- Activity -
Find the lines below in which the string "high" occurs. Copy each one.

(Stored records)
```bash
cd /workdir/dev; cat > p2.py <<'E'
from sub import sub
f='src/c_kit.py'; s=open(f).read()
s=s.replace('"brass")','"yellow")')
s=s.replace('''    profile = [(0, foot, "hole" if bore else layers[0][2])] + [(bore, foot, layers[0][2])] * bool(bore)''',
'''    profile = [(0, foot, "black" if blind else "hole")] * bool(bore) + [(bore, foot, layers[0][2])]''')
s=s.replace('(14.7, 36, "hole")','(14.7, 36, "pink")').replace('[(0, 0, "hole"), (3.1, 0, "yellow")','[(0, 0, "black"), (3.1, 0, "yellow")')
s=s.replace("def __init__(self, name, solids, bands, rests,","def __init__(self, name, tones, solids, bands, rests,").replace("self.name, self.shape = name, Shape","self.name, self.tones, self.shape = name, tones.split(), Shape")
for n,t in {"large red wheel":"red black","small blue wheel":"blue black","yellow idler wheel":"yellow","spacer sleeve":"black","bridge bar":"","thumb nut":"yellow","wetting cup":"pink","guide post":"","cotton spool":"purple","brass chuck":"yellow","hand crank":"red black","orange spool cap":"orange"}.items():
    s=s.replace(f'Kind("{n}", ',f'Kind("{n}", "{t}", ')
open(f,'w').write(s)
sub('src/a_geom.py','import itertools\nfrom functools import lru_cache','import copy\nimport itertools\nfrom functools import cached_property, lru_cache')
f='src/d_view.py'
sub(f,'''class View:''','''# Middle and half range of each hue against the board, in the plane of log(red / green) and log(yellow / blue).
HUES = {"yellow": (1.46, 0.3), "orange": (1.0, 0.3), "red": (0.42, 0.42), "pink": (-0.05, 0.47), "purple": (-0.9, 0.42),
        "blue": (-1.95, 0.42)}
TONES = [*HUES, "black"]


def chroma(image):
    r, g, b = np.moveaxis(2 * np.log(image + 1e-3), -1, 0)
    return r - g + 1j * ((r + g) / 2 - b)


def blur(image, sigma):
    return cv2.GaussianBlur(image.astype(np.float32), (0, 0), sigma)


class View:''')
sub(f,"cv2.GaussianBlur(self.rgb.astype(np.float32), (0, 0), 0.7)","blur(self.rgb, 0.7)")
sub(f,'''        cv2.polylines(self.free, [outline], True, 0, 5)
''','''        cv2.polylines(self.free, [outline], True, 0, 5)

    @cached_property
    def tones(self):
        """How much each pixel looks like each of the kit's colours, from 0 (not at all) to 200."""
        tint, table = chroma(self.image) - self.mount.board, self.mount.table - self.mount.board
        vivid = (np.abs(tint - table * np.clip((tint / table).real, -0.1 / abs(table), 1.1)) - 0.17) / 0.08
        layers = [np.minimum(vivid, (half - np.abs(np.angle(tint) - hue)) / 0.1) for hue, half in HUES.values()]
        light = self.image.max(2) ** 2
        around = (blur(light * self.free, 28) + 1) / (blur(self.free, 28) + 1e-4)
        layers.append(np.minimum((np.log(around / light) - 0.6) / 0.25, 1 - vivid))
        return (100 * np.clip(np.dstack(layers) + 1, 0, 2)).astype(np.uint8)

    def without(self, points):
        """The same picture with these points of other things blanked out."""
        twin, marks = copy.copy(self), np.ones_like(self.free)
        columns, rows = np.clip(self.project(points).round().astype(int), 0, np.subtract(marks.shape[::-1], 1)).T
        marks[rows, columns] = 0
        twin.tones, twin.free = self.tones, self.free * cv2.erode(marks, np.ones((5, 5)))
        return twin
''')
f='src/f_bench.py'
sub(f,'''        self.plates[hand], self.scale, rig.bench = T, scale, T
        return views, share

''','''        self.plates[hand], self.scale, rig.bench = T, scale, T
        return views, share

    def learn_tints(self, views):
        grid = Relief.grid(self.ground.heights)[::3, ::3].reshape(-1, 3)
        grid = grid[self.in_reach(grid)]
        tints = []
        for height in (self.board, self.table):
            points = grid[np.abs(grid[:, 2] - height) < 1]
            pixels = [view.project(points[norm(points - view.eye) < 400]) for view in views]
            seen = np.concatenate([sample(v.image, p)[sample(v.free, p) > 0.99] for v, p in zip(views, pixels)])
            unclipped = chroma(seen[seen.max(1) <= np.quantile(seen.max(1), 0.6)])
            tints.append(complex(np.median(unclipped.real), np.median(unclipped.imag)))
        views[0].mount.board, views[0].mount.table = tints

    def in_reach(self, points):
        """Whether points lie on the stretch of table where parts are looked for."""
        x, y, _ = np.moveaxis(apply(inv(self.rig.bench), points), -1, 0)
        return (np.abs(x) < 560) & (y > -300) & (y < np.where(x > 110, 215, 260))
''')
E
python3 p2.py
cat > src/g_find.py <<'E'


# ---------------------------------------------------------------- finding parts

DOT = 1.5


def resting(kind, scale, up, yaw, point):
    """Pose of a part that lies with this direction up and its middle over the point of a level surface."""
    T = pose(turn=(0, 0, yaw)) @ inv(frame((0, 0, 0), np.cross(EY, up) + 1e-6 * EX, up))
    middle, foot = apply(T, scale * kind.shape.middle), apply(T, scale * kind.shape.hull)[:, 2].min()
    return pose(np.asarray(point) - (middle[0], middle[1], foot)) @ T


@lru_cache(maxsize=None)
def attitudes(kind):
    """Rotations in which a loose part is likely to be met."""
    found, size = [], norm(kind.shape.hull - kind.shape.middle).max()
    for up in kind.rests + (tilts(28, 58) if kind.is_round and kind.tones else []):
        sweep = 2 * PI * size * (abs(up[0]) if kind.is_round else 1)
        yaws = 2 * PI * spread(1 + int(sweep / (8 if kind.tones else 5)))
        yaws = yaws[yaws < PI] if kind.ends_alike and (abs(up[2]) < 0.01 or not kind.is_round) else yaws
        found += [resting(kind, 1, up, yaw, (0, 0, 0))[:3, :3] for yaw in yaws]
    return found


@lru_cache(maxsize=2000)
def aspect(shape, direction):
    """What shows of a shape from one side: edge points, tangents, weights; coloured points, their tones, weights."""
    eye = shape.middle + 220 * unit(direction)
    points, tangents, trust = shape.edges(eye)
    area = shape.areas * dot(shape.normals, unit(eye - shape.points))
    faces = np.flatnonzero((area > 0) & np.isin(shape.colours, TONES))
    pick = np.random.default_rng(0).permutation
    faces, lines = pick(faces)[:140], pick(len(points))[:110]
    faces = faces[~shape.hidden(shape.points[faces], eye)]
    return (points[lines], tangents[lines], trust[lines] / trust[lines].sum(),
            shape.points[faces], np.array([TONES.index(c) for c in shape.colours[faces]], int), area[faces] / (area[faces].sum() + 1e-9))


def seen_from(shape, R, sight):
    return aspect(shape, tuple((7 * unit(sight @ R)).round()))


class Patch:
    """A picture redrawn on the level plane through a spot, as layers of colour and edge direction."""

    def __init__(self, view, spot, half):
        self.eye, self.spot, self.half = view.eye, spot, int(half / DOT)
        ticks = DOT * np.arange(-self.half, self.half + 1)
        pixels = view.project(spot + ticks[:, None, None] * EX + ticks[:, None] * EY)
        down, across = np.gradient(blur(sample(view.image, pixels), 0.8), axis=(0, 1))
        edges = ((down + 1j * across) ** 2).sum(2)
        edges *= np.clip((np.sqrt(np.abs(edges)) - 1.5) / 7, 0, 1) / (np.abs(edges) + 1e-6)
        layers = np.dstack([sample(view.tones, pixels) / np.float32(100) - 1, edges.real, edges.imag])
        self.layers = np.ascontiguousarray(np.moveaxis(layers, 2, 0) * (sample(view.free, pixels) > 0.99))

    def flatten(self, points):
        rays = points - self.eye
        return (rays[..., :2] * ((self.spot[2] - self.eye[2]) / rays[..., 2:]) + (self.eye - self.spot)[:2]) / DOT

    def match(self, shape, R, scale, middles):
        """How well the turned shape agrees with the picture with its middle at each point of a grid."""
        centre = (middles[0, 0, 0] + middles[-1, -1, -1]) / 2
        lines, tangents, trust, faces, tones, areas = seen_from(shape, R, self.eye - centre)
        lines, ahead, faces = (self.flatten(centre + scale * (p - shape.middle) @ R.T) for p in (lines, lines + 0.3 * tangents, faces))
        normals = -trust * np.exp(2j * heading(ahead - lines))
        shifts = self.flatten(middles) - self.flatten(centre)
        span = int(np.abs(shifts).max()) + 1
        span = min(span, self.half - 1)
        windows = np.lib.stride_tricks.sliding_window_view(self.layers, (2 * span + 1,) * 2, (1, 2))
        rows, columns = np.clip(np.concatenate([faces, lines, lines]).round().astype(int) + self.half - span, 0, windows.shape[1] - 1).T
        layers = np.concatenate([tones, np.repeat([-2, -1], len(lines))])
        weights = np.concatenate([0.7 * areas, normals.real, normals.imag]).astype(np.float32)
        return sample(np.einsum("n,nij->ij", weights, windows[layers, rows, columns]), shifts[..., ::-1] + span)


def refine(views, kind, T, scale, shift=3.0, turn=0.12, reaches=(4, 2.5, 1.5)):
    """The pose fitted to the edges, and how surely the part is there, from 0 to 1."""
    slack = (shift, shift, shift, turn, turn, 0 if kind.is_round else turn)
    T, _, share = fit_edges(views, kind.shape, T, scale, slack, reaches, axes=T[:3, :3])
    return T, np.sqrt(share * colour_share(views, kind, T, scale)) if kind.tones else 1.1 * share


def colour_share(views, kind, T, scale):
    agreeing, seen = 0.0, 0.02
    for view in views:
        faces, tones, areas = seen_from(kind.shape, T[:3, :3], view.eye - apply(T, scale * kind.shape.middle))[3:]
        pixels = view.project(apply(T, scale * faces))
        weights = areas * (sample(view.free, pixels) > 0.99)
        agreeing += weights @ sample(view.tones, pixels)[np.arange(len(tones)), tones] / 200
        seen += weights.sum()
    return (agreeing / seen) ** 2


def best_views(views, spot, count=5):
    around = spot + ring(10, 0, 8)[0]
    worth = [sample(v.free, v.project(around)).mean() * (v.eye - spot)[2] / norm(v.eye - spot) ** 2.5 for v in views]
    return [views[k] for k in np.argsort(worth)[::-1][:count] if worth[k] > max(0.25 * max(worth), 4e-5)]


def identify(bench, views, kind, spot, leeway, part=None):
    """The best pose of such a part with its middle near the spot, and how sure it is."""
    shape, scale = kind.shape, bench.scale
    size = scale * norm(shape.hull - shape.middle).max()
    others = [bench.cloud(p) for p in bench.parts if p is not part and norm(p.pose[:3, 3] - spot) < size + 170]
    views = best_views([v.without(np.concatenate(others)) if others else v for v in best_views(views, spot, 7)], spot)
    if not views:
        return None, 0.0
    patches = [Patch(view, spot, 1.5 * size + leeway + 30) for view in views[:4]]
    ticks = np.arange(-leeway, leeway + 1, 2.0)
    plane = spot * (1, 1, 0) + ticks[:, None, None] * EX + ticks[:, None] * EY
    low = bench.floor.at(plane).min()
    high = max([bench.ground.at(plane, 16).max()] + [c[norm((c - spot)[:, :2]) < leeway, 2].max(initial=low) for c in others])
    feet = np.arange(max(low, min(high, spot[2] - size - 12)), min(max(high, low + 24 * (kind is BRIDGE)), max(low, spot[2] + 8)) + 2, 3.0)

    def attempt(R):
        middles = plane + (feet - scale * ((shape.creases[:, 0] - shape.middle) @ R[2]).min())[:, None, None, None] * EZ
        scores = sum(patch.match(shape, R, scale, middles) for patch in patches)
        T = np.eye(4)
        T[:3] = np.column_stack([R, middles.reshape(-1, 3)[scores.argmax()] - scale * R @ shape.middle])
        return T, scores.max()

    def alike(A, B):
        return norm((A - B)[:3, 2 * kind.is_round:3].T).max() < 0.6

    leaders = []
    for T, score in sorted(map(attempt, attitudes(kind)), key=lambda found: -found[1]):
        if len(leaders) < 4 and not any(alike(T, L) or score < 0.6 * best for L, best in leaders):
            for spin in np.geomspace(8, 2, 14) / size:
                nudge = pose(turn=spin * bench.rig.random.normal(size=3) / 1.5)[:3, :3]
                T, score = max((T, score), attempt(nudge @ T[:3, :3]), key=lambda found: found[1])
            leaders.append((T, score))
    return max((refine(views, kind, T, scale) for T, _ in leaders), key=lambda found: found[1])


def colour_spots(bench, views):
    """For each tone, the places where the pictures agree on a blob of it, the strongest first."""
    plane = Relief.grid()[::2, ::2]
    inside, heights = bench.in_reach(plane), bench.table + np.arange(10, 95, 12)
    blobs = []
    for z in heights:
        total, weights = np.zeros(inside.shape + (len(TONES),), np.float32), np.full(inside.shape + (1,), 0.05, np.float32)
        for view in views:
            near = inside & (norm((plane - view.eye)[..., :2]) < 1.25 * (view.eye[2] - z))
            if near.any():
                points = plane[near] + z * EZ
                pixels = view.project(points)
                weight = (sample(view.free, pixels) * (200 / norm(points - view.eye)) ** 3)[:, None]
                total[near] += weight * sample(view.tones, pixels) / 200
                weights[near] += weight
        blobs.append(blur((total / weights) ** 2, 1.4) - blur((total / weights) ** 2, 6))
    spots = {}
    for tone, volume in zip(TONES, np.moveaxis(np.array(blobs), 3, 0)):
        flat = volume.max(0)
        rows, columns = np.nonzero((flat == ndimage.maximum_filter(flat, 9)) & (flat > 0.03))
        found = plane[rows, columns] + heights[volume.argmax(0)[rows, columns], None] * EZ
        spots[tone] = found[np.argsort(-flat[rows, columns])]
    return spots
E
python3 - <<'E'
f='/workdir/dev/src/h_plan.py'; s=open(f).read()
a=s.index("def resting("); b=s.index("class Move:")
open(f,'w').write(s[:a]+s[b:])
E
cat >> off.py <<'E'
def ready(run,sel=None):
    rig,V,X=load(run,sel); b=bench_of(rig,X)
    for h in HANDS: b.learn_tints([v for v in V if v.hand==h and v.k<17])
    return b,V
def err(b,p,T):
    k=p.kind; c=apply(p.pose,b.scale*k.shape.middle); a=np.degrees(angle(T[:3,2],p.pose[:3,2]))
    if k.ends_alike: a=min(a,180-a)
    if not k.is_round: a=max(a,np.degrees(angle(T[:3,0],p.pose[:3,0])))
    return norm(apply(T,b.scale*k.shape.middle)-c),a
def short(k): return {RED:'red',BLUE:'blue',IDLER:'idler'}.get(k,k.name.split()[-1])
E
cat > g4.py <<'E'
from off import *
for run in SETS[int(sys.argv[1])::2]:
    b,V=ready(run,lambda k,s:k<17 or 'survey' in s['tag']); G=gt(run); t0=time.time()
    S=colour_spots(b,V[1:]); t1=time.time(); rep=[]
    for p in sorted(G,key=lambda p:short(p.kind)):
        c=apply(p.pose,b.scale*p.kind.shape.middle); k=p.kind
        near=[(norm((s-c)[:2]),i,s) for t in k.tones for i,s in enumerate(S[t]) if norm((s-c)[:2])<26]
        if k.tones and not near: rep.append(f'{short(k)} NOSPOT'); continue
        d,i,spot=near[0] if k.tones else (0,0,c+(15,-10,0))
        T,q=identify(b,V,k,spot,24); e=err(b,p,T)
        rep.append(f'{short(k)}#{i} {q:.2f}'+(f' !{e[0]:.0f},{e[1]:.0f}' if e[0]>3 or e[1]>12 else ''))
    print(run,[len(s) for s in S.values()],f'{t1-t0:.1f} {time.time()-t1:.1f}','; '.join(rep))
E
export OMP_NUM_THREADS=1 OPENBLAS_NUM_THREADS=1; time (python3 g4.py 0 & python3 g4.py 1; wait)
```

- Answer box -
    high = max([bench.ground.at(plane, 16).max()] + [c[norm((c - spot)[:, :2]) < leeway, 2].max(initial=low) for c in others])
    feet = np.arange(max(low, min(high, spot[2] - size - 12)), min(max(high, low + 24 * (kind is BRIDGE)), max(low, spot[2] + 8)) + 2, 3.0)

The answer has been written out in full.